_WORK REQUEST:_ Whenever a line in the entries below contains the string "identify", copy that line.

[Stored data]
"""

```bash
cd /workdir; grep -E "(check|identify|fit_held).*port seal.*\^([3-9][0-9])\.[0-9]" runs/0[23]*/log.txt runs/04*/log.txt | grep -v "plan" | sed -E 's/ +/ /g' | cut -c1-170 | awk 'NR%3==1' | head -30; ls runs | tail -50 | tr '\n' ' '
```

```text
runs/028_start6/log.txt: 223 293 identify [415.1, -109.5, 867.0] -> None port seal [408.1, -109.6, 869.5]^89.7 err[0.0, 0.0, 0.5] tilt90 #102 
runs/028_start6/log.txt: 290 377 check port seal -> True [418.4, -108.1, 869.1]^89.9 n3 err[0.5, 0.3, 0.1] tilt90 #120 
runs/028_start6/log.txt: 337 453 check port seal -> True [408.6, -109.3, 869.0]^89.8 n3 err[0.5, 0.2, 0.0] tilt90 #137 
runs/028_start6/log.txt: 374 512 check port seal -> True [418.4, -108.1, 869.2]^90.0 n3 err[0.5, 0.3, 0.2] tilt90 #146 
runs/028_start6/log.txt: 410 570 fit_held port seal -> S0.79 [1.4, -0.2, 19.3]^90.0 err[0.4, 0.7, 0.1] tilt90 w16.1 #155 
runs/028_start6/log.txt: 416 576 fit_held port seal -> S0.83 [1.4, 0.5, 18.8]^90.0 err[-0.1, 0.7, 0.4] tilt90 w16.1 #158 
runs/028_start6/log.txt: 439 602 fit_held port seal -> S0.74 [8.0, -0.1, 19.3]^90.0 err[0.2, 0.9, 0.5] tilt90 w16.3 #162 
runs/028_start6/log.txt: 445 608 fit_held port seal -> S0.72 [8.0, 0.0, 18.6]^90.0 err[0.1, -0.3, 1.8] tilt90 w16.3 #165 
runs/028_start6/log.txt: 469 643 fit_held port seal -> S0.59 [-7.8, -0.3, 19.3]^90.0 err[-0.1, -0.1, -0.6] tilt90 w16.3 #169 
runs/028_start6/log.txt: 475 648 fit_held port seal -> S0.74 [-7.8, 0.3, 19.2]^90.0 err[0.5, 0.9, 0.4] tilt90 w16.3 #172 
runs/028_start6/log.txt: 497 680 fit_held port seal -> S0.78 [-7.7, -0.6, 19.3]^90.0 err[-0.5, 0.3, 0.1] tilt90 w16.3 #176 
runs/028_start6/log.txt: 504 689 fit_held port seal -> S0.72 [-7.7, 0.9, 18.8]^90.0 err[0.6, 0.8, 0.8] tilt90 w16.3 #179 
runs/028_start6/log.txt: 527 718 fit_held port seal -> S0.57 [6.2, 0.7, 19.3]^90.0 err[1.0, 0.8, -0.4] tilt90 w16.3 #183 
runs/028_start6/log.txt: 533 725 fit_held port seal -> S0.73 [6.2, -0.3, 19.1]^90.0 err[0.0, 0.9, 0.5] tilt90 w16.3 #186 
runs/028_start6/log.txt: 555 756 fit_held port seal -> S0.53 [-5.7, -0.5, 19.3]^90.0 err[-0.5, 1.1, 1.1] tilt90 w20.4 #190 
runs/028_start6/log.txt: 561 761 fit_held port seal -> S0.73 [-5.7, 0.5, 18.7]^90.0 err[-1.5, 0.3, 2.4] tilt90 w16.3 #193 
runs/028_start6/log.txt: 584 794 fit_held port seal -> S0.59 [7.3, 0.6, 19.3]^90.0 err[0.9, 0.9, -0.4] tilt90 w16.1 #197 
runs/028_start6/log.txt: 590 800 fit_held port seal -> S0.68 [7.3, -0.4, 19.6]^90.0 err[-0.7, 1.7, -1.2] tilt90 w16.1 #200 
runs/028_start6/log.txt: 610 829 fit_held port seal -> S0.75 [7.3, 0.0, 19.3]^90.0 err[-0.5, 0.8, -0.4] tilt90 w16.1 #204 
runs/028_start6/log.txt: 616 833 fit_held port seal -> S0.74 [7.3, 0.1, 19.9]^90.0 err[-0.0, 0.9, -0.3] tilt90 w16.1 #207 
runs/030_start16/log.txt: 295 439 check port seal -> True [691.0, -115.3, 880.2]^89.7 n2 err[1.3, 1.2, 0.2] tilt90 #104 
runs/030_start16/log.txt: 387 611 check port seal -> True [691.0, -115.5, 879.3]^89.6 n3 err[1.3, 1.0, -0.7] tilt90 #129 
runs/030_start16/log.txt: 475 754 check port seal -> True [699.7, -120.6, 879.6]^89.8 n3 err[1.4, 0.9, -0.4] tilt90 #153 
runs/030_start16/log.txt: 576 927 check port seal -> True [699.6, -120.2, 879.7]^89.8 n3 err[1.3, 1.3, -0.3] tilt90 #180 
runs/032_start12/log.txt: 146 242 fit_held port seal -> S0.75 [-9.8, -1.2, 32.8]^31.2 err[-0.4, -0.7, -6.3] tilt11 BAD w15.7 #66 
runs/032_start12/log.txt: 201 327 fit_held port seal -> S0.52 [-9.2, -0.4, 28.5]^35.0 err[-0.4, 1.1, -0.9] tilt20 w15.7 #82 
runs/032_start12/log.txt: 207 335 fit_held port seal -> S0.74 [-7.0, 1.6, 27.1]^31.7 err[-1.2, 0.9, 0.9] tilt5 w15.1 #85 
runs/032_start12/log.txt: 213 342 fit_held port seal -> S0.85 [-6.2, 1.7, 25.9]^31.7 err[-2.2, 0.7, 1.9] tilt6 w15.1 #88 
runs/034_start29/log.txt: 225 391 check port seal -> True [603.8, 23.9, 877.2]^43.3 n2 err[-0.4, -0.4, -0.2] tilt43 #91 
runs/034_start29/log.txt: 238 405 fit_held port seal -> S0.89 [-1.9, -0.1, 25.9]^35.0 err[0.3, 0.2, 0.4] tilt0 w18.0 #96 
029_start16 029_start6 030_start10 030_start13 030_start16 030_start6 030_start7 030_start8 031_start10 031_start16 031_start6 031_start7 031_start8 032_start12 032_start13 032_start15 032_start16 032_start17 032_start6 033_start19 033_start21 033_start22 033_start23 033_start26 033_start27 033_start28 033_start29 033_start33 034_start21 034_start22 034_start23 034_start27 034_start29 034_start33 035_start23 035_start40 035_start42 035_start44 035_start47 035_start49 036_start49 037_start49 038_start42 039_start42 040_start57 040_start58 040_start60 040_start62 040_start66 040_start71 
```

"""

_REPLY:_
cd /workdir; grep -E "(check|identify|fit_held).*port seal.*\^([3-9][0-9])\.[0-9]" runs/0[23]*/log.txt runs/04*/log.txt | grep -v "plan" | sed -E 's/ +/ /g' | cut -c1-170 | awk 'NR%3==1' | head -30; ls runs | tail -50 | tr '\n' ' '
runs/028_start6/log.txt: 223 293 identify [415.1, -109.5, 867.0] -> None port seal [408.1, -109.6, 869.5]^89.7 err[0.0, 0.0, 0.5] tilt90 #102 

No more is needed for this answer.